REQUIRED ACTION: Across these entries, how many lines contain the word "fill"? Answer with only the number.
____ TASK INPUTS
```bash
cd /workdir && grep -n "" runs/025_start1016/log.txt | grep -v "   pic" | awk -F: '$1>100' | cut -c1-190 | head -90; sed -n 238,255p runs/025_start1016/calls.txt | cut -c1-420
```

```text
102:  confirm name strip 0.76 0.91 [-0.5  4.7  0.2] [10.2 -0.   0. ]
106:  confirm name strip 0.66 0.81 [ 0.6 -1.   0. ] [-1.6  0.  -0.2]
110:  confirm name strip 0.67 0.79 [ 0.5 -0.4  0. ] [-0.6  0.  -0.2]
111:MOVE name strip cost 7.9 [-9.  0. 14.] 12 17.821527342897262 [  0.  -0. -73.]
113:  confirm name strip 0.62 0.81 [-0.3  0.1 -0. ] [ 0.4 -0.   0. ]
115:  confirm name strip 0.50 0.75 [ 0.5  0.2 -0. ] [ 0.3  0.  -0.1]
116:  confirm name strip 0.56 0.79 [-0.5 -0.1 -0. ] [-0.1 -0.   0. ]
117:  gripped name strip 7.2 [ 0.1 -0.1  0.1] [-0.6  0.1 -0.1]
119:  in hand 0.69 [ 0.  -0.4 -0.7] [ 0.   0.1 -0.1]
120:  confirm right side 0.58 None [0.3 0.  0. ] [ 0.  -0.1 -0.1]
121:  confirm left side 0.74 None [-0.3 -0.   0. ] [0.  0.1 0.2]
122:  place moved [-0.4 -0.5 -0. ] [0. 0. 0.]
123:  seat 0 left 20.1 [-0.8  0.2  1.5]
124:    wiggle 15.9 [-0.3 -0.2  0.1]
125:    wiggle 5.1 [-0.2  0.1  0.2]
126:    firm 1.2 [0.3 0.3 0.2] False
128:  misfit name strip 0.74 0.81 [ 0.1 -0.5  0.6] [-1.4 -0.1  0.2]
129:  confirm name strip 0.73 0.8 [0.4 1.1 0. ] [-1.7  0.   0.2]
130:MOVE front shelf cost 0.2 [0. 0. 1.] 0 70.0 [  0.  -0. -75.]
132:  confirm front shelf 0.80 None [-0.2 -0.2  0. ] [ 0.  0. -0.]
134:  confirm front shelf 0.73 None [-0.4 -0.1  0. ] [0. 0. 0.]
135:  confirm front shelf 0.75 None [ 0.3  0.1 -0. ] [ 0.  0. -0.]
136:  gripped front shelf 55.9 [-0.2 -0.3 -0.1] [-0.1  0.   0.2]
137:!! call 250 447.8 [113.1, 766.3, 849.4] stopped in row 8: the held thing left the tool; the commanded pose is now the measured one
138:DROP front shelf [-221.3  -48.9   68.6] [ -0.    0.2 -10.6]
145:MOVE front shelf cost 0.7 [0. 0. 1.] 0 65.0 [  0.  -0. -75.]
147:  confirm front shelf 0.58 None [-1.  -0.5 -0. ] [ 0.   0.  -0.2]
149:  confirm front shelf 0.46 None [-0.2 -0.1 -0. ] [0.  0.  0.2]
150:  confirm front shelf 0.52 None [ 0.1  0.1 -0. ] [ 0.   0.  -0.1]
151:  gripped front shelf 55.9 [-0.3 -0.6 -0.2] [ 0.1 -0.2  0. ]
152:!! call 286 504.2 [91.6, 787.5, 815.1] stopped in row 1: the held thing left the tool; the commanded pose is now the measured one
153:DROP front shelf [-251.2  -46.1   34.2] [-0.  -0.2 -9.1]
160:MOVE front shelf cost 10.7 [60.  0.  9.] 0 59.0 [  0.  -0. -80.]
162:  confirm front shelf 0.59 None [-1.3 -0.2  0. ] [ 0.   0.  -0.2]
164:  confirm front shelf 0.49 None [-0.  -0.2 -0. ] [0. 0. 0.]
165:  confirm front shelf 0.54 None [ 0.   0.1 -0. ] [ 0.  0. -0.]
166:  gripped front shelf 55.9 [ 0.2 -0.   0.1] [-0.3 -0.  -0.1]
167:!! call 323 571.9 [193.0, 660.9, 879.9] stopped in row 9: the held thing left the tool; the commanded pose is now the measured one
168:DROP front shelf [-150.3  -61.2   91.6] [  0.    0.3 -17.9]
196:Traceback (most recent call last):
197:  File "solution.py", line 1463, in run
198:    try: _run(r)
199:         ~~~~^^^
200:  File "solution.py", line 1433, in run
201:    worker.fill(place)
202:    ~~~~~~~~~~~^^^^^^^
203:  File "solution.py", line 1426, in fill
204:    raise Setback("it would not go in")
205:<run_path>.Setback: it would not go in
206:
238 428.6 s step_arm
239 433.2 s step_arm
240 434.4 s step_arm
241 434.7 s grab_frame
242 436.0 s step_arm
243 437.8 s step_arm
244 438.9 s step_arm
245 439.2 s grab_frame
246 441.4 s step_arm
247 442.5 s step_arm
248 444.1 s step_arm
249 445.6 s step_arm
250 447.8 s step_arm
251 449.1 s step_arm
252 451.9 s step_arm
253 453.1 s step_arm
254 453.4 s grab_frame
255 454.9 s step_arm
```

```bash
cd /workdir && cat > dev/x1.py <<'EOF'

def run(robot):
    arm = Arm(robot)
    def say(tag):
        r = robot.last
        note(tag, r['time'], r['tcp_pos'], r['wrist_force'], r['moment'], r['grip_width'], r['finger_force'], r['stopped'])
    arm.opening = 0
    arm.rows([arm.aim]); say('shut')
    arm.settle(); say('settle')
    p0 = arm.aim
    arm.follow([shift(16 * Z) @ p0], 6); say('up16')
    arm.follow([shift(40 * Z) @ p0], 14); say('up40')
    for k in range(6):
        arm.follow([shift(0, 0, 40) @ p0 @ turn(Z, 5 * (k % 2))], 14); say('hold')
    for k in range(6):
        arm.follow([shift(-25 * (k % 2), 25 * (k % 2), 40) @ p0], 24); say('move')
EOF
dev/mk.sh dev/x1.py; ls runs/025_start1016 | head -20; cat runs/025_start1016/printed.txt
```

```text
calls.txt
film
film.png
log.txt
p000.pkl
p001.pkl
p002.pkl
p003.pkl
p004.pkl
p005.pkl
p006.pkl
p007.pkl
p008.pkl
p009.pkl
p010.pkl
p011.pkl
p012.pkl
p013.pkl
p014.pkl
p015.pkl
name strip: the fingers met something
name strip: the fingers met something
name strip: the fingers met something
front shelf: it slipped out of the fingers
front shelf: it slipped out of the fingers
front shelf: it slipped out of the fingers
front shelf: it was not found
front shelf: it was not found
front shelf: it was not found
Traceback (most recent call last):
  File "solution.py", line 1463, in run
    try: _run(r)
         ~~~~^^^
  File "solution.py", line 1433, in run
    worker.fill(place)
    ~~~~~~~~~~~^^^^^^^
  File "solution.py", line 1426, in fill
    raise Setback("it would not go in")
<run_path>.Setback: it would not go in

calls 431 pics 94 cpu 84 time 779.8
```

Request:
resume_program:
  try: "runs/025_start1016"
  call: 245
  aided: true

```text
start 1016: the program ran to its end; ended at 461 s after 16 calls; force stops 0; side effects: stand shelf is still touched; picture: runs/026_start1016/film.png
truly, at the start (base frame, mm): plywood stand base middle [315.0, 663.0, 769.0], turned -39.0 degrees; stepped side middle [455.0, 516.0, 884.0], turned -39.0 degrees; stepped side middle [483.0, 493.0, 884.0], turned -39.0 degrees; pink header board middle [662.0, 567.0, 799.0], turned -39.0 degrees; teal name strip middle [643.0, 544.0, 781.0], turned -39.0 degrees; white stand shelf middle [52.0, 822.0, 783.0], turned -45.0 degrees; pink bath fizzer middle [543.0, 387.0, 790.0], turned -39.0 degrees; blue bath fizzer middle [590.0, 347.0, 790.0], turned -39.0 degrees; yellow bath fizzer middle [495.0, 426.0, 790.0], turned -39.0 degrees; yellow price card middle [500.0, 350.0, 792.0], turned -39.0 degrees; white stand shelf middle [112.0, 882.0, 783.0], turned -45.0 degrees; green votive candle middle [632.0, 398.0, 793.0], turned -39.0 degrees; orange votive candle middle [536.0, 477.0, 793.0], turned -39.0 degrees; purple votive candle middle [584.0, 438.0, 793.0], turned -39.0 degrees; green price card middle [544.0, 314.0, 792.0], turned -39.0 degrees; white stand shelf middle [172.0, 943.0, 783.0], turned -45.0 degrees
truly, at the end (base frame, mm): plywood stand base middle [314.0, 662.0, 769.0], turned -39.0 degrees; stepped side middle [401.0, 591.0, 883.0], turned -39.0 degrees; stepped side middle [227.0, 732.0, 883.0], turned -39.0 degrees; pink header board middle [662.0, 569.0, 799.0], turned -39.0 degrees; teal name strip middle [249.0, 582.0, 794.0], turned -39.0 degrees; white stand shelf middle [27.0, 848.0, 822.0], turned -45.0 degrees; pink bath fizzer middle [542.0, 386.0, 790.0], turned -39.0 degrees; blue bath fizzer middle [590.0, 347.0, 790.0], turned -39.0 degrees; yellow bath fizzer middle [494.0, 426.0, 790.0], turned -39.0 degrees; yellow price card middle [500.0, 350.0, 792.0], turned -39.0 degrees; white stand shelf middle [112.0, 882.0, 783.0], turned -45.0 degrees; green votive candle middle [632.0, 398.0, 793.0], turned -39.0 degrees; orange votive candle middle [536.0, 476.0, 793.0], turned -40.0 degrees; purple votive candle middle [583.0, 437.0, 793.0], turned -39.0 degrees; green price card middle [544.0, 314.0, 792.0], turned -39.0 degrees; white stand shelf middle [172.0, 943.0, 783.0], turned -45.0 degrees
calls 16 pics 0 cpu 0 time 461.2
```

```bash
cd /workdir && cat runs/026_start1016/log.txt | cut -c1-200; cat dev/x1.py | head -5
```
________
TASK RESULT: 4